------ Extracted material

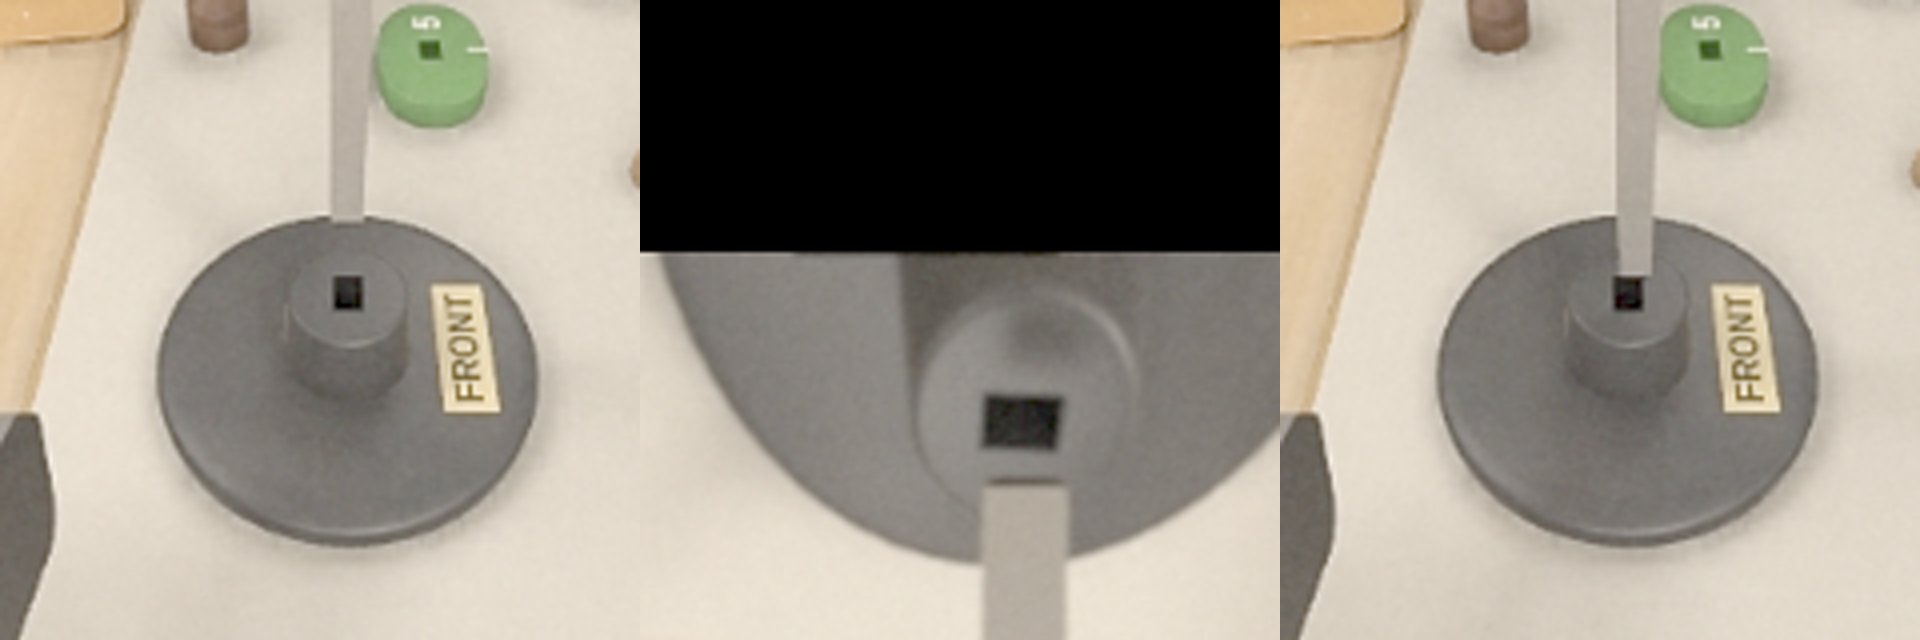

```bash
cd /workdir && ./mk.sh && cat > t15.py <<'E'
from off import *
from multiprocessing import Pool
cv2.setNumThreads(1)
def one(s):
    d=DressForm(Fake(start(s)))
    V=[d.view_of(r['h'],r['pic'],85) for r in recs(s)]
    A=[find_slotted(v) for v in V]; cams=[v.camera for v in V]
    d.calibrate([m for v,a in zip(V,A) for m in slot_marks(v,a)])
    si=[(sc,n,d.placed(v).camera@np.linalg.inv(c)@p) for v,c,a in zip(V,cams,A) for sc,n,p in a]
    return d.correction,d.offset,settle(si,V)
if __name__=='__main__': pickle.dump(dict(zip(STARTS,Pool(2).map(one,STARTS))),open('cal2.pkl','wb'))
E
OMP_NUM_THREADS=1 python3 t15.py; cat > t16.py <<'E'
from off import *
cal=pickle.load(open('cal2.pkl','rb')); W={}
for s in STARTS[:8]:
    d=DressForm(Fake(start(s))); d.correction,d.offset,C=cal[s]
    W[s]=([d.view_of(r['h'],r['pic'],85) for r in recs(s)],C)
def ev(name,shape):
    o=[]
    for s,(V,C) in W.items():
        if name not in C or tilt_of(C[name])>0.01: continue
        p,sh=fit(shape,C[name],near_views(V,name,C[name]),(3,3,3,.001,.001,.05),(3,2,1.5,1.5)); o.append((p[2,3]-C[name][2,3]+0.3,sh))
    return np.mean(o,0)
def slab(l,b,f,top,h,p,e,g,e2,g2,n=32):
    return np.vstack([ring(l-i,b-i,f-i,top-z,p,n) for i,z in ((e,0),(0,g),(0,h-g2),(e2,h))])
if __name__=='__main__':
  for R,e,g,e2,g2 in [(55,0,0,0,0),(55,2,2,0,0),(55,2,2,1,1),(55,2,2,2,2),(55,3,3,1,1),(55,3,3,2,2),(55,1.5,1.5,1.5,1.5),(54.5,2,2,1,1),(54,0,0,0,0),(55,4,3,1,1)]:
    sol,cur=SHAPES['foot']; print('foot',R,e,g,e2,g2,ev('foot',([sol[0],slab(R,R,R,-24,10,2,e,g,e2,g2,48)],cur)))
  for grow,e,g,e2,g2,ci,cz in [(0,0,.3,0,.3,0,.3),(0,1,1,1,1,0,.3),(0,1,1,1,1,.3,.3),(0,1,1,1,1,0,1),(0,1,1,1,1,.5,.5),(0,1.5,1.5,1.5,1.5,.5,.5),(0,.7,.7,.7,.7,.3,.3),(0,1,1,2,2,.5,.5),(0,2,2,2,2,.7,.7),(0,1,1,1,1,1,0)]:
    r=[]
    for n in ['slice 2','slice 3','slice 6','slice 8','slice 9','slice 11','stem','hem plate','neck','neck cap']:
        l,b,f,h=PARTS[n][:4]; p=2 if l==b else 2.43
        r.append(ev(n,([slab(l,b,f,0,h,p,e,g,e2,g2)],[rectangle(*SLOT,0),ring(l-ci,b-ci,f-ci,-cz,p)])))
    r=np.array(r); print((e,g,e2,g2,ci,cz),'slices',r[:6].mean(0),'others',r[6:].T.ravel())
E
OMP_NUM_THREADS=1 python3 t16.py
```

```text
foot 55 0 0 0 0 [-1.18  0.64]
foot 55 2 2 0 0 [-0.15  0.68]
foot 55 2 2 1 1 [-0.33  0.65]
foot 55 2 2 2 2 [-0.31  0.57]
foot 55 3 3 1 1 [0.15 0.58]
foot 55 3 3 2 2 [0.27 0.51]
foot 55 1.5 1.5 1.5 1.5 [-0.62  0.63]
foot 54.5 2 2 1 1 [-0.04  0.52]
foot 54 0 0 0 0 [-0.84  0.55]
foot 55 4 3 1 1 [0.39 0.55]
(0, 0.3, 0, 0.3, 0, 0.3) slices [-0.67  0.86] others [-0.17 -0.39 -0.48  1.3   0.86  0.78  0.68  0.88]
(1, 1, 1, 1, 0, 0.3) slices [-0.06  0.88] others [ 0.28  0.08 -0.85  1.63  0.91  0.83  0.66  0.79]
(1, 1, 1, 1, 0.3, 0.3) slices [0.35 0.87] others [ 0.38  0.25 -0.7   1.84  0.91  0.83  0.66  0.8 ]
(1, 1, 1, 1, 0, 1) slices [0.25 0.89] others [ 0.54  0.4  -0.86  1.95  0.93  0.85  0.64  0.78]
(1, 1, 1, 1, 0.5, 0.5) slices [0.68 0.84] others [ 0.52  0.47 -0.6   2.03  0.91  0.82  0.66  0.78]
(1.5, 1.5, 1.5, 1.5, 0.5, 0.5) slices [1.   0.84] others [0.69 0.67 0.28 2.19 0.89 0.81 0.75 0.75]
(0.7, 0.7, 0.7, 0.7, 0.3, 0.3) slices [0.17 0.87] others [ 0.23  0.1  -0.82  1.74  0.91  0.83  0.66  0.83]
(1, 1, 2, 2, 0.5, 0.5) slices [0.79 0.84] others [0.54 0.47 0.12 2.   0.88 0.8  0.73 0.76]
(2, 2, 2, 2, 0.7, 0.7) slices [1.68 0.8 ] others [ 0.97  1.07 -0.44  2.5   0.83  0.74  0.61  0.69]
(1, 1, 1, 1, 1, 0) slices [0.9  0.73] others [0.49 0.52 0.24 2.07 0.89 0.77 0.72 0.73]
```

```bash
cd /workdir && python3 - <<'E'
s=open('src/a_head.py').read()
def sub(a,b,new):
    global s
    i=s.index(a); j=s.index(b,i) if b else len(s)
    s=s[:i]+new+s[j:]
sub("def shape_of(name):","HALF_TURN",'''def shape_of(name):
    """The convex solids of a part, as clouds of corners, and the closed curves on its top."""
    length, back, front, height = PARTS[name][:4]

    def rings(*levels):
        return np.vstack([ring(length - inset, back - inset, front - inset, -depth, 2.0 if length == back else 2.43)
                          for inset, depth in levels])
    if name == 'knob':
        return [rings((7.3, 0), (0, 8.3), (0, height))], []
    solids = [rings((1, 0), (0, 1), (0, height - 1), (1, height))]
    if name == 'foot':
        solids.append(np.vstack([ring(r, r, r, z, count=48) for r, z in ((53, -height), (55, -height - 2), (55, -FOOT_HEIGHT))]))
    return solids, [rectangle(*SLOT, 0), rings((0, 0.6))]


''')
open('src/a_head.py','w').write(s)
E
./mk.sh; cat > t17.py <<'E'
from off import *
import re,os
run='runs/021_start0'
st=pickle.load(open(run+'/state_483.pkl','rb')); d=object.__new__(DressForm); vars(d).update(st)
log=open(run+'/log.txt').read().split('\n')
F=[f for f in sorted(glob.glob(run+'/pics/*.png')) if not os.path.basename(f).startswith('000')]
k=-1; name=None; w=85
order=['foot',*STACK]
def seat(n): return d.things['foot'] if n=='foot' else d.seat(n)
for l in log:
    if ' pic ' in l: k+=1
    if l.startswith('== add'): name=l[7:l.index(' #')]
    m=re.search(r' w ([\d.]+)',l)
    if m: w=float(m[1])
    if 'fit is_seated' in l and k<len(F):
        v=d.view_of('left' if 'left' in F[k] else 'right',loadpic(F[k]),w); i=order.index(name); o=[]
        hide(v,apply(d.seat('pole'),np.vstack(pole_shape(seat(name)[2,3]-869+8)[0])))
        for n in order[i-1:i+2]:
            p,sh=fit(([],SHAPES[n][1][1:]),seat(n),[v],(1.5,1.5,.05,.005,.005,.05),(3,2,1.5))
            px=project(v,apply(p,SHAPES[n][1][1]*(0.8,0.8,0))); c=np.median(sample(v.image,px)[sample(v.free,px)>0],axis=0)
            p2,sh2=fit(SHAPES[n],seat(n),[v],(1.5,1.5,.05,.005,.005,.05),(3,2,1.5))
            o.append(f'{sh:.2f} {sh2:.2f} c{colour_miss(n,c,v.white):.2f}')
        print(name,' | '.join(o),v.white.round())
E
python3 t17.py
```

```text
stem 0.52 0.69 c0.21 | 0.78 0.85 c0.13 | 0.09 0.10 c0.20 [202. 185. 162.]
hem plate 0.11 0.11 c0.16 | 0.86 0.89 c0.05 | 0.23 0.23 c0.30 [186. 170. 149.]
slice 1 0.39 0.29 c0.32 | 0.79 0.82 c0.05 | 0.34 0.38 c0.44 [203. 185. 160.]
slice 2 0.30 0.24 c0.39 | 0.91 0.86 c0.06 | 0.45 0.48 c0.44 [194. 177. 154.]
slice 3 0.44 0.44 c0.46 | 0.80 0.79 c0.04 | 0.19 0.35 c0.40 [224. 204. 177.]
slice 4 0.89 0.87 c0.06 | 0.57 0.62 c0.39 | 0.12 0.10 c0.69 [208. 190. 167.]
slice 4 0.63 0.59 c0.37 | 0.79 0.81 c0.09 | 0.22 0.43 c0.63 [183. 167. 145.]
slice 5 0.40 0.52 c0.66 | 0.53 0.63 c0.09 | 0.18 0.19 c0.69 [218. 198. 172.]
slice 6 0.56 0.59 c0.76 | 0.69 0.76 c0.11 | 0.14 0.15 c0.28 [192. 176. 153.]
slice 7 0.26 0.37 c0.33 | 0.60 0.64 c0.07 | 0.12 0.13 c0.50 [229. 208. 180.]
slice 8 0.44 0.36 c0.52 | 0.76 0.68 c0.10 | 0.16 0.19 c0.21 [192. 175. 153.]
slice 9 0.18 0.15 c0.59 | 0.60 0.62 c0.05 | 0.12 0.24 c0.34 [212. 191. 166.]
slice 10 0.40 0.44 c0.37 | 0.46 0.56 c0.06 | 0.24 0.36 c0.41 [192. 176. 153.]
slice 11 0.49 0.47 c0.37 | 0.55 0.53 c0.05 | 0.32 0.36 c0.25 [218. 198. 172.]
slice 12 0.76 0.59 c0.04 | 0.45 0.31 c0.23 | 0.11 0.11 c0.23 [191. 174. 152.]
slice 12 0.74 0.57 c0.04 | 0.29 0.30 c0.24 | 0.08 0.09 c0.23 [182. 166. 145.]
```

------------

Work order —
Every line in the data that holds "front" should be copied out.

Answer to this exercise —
    length, back, front, height = PARTS[name][:4]
        return np.vstack([ring(length - inset, back - inset, front - inset, -depth, 2.0 if length == back else 2.43)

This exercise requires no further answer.